Otherwise there is really no better description of the ineffable experience of watching – and listening to – the Apu films than Ray’s account of learning on the job while filming it:
“You had to find out yourself how to catch the hushed stillness of dusk in a Bengali village, when the wind drops and turns the ponds into sheets of glass dappled by the leaves of the trees, and the smoke from ovens settles in wispy trails over the landscape, and the plaintive blows on conch shells from homes far and wide are joined by the chorus of crickets, which rises as the light falls, until all one sees are the stars in the sky, and the stars blink and swirl in the thickets.
The film’s lyrical envisioning of nature comes directly from Tagore, who once wrote a poem for the young Ray, imploring him, despite all his urbane experience, never to ‘forget the dew drop glistening on the ear of the corn’.

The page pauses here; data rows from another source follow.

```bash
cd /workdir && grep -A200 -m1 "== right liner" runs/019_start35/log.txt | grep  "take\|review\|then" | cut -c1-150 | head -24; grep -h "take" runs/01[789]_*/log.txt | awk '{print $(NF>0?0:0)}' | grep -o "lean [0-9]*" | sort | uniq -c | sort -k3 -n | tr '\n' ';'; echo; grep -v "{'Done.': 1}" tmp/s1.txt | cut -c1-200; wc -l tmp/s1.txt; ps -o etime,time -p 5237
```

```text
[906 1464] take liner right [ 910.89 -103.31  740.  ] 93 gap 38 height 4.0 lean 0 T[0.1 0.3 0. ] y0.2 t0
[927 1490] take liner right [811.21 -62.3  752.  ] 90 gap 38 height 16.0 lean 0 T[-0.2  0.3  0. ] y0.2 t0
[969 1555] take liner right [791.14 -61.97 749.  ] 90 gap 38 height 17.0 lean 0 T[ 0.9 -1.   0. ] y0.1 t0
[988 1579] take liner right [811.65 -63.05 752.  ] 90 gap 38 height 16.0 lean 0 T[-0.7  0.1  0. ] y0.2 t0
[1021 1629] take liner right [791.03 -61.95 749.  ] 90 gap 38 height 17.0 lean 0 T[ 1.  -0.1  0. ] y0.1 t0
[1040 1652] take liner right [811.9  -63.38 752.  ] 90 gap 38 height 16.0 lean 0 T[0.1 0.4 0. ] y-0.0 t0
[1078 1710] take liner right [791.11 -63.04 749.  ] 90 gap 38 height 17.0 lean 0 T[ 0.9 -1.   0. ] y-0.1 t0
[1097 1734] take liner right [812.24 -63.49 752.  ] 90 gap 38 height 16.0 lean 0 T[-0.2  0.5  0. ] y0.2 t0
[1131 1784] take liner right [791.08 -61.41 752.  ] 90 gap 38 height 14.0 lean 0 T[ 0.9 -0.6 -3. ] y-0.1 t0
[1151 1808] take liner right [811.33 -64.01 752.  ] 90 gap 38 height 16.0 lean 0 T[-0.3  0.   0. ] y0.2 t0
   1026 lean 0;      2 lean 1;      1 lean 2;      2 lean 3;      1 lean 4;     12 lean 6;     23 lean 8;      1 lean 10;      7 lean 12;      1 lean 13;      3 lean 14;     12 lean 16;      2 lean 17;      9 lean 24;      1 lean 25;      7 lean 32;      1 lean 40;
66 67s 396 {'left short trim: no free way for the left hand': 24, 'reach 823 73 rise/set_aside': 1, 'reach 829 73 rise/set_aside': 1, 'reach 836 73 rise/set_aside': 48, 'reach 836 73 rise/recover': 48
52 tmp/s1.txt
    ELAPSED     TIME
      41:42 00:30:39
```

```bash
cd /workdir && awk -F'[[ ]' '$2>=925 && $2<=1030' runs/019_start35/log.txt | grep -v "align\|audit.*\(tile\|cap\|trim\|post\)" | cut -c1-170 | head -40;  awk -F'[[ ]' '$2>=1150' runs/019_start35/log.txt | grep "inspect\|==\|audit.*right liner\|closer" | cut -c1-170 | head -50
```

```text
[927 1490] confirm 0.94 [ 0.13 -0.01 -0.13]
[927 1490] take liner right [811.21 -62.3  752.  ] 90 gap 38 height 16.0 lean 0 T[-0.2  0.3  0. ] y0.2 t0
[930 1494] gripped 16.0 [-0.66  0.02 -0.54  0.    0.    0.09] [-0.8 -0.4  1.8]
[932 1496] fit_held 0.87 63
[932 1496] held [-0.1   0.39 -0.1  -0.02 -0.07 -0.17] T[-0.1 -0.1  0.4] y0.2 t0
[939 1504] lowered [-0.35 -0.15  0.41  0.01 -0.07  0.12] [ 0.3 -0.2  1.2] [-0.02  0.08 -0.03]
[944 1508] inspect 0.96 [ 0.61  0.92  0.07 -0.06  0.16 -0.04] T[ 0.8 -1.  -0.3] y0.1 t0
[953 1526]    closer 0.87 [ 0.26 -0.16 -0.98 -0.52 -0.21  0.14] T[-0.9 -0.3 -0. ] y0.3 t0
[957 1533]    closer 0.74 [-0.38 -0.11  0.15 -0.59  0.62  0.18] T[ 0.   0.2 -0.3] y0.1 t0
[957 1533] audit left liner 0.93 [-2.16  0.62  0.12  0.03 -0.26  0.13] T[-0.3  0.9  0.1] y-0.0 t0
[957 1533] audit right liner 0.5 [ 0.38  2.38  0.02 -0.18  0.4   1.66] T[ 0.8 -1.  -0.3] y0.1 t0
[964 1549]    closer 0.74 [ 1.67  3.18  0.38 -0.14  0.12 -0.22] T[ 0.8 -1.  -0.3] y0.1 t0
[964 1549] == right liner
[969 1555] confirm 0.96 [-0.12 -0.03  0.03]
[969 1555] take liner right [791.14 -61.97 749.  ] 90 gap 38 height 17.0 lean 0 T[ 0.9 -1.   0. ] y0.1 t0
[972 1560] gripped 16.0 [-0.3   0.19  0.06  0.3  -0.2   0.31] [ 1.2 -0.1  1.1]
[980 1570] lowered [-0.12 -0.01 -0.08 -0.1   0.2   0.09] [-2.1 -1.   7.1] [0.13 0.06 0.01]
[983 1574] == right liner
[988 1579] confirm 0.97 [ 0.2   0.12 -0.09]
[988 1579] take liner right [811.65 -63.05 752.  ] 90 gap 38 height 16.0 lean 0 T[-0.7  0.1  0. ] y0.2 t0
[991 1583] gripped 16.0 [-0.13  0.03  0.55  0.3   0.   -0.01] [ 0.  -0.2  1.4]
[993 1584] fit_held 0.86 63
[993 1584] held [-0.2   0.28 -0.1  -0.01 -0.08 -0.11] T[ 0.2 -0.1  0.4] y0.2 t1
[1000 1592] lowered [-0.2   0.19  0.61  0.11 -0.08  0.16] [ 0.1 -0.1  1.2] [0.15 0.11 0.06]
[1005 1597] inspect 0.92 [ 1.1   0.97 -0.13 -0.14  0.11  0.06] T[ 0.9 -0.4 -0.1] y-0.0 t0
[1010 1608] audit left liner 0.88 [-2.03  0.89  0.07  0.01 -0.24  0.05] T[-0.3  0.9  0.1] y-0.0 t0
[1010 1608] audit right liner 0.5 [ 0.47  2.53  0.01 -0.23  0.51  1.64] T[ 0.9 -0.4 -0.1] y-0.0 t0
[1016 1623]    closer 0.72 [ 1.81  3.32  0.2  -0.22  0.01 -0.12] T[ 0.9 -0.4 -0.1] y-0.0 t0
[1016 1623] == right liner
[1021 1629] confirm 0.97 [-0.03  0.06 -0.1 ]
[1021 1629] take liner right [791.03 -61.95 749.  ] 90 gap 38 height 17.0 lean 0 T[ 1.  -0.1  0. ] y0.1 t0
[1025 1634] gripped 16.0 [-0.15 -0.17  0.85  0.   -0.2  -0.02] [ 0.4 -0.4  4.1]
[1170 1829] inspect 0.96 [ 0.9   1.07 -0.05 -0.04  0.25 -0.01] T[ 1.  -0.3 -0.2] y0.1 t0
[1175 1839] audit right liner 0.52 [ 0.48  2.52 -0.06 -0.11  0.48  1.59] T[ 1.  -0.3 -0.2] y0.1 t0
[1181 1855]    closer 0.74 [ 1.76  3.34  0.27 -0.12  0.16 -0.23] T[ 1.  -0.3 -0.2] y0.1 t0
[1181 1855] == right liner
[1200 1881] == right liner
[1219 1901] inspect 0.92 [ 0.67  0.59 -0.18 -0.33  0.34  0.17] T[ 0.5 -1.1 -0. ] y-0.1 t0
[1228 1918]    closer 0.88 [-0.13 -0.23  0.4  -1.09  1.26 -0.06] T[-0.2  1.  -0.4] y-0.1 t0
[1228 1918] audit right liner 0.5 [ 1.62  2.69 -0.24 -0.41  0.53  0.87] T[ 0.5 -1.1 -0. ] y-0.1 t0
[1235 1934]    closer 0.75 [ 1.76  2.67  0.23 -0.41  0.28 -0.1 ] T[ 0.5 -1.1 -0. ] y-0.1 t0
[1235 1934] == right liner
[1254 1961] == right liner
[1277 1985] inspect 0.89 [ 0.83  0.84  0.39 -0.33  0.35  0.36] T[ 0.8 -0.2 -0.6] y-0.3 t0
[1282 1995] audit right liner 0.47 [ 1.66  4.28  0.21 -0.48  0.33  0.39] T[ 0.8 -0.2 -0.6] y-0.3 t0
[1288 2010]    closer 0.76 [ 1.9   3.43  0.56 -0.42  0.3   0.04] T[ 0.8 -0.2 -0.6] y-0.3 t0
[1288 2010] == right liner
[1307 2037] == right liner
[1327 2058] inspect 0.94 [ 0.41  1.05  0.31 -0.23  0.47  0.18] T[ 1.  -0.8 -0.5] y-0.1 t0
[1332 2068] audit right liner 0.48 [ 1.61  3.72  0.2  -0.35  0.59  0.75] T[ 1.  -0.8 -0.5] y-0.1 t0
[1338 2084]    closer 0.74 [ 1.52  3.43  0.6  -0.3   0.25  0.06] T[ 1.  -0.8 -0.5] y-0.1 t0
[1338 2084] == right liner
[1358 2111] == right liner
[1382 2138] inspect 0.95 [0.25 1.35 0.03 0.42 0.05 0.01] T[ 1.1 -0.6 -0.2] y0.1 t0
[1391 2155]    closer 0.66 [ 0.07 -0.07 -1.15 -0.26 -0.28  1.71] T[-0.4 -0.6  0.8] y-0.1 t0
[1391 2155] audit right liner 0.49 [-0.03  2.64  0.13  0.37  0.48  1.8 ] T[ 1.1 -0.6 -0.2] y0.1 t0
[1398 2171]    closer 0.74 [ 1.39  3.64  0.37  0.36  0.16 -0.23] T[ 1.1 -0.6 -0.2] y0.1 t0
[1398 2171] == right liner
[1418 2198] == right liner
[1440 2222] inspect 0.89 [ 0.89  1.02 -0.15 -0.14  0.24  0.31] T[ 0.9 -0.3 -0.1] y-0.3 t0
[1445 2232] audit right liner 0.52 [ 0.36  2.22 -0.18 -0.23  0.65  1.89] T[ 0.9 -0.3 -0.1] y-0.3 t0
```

Over the course of his 37 films, Ray acquired the most complete mastery of filmmaking of any director. Just as his father and grandfather not only wrote their books, but also did the illustrations, typesetting, printing and binding, Ray crafted his films’ every element. He didn’t just direct, he’d operate the camera himself. He wrote the screenplays, often based on his own short stories and novels. He did the editing, designed all sets, costumes and posters, scouted locations, sourced props, composed scores, wrote songs, cast actors, even did the make-up.
This was partly a budgetary necessity since, strictly speaking, Ray was an amateur filmmaker – non-professional, like the cast of Pather Panchali – because his films rarely more than broke even. Typically, he made more money composing scores for other films than from directing his own. He earned his living by writing mystery novels, translating Lewis Carroll, and from publishing the children’s magazine that Upendrakishore had founded.
The Indian government neglected him. It’s true that when Pather Panchali, a self-funded film, ran aground, the state stepped in with completion funding. It came out of the infrastructure budget because it was assumed the film – which means ‘Song of the Little Road’ – had something to do with road-building works. Generally, though, the ruling class ignored him, embarrassed by what they felt was Ray’s unpatriotic depiction of India as backward and impoverished. Ray, a consummate aesthete, portrayed the world as he saw it, not as the ideologues of the day wished it to be.
Greater recognition came from abroad. The President of France flew to Calcutta to present Ray with the Légion d’honneur. Oxford University gave him an honorary doctorate, the first for a filmmaker since Chaplin. Finally, Audrey Hepburn put on a sari (and, bizarrely, an Indian accent) to give Ray the Academy Award he deserved. Watching Ray give his acceptance speech for that Oscar – for lifetime achievement – from his hospital bed has a dramatic irony as moving as any scene from his movies, because we know that three weeks later, he would be dead.
That so many, east and west, admire Ray’s films should end the age-old debate about whether non-Bengalis can appreciate them. No art form has transcended more borders, and touched more hearts, than cinema. At a time when left and right alike stress cultural boundaries, this retrospective reminds one that a truly great film ‘leaves its regional moorings and rises to a plane of universal gestures and universal emotions’. They’re Ray’s words, and he lived them.
Satyajit Ray: The Language of Film is at the BFI from 1 July until 31 August.